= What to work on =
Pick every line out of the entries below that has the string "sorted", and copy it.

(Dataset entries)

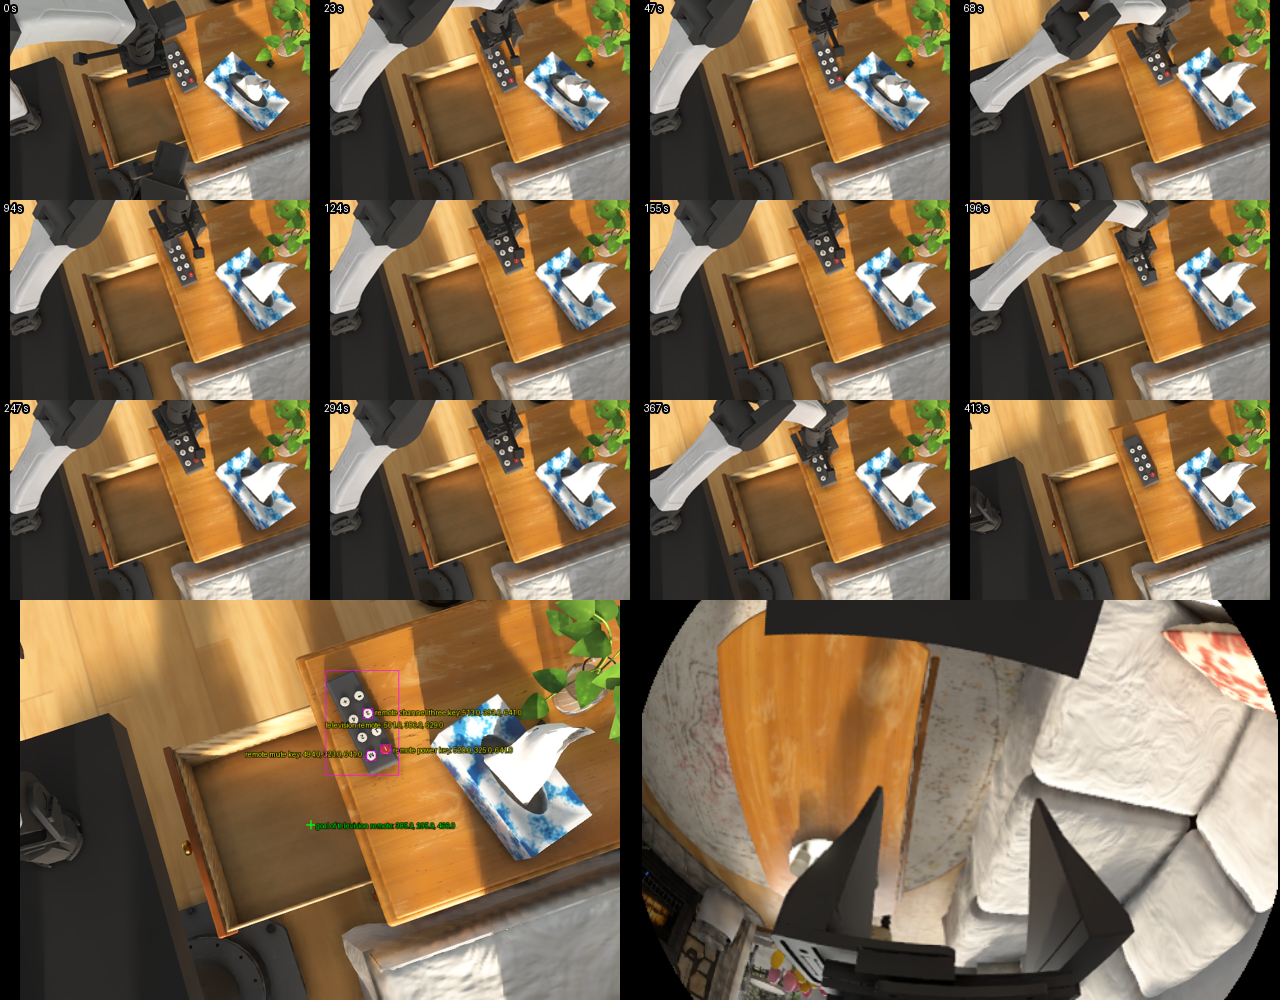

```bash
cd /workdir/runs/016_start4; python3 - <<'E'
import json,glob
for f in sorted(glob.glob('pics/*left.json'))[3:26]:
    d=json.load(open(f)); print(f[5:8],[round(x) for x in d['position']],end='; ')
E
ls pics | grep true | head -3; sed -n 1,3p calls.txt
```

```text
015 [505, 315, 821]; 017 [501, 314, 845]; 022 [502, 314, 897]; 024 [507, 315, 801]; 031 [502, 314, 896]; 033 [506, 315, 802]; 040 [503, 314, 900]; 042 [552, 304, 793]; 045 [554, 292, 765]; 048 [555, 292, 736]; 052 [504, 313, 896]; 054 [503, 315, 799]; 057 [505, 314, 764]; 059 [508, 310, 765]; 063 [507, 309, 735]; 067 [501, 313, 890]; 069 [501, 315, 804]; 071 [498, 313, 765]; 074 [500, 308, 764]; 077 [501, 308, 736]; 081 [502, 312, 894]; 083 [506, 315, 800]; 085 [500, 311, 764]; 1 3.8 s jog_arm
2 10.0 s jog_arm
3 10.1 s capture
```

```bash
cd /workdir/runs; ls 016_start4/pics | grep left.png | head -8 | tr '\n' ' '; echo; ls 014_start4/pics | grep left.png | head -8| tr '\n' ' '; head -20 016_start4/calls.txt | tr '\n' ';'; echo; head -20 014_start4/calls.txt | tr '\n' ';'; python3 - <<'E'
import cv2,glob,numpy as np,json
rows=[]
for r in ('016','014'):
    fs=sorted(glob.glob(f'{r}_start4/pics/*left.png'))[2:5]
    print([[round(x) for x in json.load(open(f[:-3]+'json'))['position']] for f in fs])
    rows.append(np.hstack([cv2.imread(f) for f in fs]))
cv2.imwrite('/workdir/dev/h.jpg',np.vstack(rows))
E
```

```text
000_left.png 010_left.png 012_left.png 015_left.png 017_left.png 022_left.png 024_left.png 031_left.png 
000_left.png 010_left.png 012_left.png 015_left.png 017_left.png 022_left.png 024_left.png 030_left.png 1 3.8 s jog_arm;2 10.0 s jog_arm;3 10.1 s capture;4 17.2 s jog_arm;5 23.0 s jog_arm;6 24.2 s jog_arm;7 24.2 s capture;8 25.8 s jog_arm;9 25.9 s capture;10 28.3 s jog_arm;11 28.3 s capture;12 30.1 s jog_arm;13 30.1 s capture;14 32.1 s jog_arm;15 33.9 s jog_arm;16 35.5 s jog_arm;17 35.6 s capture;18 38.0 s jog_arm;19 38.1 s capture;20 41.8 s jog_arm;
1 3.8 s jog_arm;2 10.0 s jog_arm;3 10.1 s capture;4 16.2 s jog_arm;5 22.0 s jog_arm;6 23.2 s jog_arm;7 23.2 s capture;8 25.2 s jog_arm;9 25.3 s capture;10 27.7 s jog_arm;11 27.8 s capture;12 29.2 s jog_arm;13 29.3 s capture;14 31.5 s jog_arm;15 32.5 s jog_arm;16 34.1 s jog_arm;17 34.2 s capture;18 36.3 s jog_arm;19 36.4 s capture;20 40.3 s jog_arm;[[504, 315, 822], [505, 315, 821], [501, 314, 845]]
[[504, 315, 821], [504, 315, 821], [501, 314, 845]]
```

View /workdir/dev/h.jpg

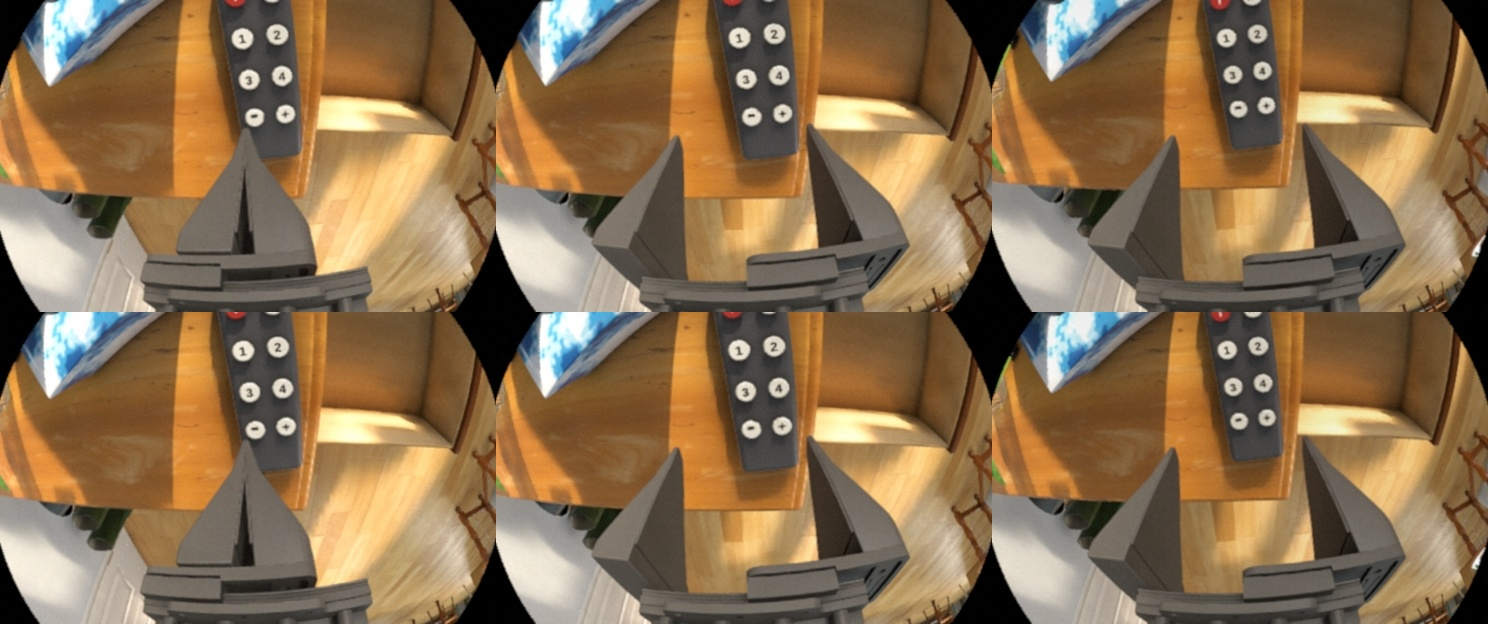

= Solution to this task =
for f in sorted(glob.glob('pics/*left.json'))[3:26]:
    fs=sorted(glob.glob(f'{r}_start4/pics/*left.png'))[2:5]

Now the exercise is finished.